Quem vive em Macau já está habituado e conformado com o pesadelo das obras públicas. E tudo começa antes de sequer ser levantada a primeira pedra.

Em alguns dos projetos de planeamento urbano não se considera necessário haver consulta pública prévia.

O Governo cai no erro de assumir que sabe o que a população precisa ou quer. Noutras falham-se passos no processo de consulta pública, minimizando a importância desse serviço e do reconhecimento de uma participação pública ativa.

Pior ainda é quando a consulta pública é feita nos moldes corretos mas, por algum motivo, volta-se atrás e descarta-se alterações ou indicações que constavam no projeto.

Vemos esse exemplo na coluna “Voz do Deputado” desta edição, onde o deputado Lei Leong Wong se queixa do retrocesso na nova Biblioteca Central de Macau. Inicialmente contava com um parque de estacionamento de apoio, não havia qualquer oposição ao mesmo, mas agora o Governo decide, unilateralmente, que já não faz parte dos planos.

Esta semana foi recheada de novidades, surpresas agradáveis e desagradáveis.

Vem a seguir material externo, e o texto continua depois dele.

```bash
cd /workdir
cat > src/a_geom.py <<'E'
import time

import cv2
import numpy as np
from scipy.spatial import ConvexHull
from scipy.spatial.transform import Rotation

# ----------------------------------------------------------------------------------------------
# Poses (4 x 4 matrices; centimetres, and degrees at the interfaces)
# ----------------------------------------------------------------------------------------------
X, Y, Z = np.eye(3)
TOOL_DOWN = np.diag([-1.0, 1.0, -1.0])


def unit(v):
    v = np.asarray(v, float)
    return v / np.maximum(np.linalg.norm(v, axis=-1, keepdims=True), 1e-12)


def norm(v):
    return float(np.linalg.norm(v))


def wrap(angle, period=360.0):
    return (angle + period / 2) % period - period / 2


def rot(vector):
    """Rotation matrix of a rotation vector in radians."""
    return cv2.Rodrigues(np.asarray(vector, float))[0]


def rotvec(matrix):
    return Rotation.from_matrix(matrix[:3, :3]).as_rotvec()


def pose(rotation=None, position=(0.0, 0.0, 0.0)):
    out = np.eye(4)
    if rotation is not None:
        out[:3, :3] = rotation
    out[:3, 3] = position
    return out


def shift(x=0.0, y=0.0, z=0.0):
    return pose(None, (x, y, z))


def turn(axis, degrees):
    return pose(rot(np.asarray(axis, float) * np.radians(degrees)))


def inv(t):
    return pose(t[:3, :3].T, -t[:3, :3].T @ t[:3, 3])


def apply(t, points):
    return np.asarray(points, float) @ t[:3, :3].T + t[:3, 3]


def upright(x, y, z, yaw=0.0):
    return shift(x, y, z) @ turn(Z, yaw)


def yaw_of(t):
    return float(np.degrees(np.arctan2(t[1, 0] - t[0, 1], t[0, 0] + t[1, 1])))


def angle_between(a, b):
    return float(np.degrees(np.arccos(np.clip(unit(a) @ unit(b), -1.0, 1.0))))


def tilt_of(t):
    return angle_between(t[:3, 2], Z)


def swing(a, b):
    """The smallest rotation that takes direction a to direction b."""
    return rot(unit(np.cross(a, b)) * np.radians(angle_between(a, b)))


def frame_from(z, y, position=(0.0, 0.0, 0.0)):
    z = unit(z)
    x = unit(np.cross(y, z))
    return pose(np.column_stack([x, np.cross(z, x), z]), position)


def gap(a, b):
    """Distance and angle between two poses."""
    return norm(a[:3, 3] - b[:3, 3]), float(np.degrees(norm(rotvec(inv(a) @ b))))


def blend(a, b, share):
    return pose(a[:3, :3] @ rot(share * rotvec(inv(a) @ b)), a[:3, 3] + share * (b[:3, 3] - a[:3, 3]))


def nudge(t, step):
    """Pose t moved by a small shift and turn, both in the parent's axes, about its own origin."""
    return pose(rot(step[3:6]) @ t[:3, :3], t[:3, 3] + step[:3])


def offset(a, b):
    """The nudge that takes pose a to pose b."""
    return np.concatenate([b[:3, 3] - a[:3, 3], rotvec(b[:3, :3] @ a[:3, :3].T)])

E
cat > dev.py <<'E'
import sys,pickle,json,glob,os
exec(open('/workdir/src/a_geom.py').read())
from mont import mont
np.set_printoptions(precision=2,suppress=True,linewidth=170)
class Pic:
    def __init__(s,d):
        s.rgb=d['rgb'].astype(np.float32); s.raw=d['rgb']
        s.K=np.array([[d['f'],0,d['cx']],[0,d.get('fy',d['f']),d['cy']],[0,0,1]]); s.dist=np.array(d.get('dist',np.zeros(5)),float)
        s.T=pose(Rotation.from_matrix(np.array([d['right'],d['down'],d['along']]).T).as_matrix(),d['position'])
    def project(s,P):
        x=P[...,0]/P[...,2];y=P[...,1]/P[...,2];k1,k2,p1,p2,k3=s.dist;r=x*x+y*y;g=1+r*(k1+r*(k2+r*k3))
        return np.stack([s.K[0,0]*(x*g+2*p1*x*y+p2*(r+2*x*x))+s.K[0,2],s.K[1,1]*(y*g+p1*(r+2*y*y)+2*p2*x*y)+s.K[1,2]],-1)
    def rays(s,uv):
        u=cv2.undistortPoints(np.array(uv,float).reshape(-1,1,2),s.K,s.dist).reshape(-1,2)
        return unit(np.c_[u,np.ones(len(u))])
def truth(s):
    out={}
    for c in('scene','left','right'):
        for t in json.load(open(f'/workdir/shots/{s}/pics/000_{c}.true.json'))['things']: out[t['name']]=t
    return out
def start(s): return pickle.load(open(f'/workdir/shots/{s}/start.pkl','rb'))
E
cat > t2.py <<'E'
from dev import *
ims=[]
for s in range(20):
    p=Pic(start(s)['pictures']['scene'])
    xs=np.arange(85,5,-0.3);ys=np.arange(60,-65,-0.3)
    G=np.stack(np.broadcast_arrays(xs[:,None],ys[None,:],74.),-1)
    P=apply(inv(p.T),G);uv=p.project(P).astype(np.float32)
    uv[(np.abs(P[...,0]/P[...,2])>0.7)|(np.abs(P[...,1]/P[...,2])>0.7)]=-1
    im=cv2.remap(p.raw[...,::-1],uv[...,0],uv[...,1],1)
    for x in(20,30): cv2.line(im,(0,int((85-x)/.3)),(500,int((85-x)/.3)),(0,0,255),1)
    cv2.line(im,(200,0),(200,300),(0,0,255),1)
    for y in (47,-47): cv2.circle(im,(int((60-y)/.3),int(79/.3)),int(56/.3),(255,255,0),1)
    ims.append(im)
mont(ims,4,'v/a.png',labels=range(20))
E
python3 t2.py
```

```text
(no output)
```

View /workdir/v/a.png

Comecemos pelas boas notícias: novos parques desportivos e de lazer, revestidas de uma megalomania que é essencial para Macau se compatibilizar com as necessidades da população, e com os projetos semelhantes no resto da Grande Baía (serviços contam para a escolha do local de residência e trabalho).

Este tipo de projetos pedem-se há anos, porque as opções são poucas. Mas até aqui o modus operandi rasga o contrato social. Havia um desconhecimento geral destas novas instalações até serem anunciadas publicamente.

Nem mesmo na Assembleia Legislativa havia conhecimento, como também podemos ver nesta edição, na página 17.

Mais uma vez, cai-se no erro de assumir que se sabe o que a população quer…

Não coloco em causa a sua necessidade, porque é evidente que há falta de espaços desportivos e de lazer – foram sempre colocados em segundo plano.

Contudo, quem foi consultado? Houve adjudicação direta do design destas instalações? Quanto muito, tem de haver respeito pela gestão do erário público.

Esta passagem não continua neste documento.